3312. Sorted GCD Pair Queries

Difficulty: Hard

Topics: Principal, Array, Hash Table, Math, Binary Search, Combinatorics, Counting, Number Theory, Prefix Sum, Weekly Contest 418

You are given an integer array nums of length n and an integer array queries.

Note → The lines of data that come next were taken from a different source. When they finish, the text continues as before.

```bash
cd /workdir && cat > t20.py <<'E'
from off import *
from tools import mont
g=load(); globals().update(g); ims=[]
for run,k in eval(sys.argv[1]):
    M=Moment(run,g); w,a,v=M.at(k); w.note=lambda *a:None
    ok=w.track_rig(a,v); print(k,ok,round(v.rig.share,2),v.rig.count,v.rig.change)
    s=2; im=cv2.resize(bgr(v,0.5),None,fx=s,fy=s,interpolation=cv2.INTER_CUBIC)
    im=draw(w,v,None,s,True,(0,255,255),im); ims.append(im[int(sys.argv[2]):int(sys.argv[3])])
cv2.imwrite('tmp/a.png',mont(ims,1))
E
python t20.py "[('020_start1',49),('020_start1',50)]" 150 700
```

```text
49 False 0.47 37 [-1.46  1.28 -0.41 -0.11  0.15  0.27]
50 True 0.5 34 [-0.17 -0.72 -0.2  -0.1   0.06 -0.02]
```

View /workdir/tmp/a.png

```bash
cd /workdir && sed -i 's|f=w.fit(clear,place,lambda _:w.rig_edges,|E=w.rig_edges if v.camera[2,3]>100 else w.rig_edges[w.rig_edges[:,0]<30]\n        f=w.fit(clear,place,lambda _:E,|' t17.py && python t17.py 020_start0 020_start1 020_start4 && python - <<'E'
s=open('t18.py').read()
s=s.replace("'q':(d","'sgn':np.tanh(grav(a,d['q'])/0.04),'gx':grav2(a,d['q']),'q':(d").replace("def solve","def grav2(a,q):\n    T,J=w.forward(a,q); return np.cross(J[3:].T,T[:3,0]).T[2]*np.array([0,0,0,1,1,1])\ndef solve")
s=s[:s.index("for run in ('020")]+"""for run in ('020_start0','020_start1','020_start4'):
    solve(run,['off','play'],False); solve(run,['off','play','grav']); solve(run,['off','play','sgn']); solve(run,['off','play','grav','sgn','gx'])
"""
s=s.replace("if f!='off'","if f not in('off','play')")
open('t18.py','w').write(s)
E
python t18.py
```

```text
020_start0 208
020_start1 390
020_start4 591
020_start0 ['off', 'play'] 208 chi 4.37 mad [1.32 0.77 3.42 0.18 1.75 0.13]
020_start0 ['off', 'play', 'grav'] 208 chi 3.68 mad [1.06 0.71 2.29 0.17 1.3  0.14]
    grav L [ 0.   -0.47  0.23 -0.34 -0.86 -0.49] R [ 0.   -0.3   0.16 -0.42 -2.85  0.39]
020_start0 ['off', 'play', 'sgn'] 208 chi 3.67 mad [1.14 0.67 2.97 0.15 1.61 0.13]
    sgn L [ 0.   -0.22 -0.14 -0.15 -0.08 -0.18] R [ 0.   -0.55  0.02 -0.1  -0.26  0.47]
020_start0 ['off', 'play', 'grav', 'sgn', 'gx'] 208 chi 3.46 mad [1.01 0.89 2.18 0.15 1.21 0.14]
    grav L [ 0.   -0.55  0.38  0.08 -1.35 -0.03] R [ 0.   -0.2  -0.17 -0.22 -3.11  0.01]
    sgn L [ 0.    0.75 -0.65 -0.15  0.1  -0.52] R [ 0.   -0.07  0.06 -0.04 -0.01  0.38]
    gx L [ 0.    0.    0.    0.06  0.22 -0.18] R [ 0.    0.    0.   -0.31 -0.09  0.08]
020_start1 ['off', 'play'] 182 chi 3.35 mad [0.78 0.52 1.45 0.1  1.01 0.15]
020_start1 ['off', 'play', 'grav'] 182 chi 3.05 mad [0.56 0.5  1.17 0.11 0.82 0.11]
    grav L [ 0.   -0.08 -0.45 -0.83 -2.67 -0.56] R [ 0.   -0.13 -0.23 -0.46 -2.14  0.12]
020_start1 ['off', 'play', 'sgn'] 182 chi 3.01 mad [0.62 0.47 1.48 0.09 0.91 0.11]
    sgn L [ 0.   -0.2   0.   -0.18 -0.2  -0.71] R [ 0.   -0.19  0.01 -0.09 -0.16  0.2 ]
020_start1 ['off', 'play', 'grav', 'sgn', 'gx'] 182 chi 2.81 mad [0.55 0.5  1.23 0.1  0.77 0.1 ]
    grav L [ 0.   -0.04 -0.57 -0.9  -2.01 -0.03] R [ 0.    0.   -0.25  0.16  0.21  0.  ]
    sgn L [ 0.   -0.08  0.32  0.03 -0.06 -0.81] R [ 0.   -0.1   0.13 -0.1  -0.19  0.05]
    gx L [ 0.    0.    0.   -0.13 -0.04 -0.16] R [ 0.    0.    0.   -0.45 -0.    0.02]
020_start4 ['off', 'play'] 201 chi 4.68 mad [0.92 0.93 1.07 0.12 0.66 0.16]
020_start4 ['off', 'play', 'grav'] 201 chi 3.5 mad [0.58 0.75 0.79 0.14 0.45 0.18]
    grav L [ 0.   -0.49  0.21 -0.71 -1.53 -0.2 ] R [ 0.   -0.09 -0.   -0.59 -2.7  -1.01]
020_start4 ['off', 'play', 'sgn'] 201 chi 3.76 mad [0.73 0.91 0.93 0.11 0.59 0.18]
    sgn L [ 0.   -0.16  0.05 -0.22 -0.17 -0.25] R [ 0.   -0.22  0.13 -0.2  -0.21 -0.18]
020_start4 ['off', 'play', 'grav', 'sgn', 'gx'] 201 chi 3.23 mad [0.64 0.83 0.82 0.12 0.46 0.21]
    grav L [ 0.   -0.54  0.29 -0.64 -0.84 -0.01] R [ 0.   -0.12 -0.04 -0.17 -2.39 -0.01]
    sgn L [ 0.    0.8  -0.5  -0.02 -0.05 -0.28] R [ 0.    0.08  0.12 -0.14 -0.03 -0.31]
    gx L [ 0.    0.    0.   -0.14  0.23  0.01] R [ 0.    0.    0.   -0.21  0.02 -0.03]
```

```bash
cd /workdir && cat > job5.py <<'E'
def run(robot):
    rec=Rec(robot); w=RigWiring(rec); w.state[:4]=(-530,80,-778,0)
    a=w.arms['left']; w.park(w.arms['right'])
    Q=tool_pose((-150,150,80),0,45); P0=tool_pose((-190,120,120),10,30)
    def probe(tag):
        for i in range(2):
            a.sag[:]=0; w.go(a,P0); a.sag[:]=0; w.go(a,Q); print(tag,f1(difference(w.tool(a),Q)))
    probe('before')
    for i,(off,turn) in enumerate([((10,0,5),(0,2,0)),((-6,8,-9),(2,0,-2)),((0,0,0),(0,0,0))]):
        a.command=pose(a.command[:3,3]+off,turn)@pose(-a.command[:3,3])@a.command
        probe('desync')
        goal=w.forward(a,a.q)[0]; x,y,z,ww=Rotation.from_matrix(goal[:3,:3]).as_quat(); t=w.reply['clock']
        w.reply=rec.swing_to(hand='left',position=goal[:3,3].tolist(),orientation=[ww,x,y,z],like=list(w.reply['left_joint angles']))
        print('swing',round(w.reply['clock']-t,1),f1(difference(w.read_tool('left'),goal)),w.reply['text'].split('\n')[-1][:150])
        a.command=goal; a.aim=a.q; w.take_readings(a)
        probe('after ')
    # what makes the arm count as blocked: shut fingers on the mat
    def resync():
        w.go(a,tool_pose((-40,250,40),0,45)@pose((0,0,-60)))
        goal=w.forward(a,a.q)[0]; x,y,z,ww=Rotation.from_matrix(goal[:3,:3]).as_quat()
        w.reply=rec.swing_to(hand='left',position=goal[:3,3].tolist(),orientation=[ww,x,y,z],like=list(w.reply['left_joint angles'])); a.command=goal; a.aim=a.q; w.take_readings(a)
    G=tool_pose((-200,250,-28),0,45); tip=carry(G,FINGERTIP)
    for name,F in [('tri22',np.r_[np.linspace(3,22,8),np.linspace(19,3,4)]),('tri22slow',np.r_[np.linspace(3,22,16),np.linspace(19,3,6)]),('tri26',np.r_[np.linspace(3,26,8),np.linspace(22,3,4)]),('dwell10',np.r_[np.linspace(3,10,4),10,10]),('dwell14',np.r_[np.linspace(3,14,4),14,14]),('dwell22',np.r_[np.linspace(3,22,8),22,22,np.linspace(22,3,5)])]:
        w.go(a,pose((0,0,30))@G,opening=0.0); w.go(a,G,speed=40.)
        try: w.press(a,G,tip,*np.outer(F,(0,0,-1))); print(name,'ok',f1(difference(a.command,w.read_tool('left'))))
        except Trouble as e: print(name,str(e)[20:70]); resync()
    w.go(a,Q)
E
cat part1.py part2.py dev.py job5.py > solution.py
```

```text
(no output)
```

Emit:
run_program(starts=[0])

Let gcdPairs denote an array obtained by calculating the GCD1 of all possible pairs (nums[i], nums[j]), where 0 <= i < j < n, and then sorting these values in ascending order.

For each query queries[i], you need to find the element at index queries[i] in gcdPairs.

Return an integer array answer, where answer[i] is the value at gcdPairs[queries[i]] for each query.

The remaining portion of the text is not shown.